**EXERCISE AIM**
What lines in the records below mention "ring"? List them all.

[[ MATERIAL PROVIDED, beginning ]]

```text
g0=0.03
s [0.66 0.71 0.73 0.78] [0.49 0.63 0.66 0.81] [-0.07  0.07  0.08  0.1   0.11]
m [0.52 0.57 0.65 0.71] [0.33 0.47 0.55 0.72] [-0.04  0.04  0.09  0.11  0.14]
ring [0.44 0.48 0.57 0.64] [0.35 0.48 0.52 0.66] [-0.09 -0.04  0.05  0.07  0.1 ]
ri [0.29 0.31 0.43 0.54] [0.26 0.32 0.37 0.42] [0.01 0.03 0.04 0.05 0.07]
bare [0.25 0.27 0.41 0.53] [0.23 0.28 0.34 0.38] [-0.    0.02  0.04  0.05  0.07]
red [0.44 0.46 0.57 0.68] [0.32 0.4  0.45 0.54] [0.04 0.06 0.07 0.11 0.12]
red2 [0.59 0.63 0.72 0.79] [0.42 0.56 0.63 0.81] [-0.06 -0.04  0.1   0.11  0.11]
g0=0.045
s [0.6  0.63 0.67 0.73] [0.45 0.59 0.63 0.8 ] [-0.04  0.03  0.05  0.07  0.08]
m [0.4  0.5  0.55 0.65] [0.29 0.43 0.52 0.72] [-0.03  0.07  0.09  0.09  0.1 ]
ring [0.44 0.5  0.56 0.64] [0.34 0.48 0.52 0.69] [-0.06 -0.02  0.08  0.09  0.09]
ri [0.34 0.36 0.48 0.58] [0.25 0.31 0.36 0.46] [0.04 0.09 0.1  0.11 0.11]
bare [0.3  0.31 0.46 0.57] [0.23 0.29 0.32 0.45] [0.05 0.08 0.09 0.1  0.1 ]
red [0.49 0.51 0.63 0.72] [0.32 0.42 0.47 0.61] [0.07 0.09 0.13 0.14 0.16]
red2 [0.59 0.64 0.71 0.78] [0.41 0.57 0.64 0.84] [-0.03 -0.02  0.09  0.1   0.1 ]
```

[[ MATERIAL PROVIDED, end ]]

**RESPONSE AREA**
ring [0.44 0.48 0.57 0.64] [0.35 0.48 0.52 0.66] [-0.09 -0.04  0.05  0.07  0.1 ]
ring [0.44 0.5  0.56 0.64] [0.34 0.48 0.52 0.69] [-0.06 -0.02  0.08  0.09  0.09]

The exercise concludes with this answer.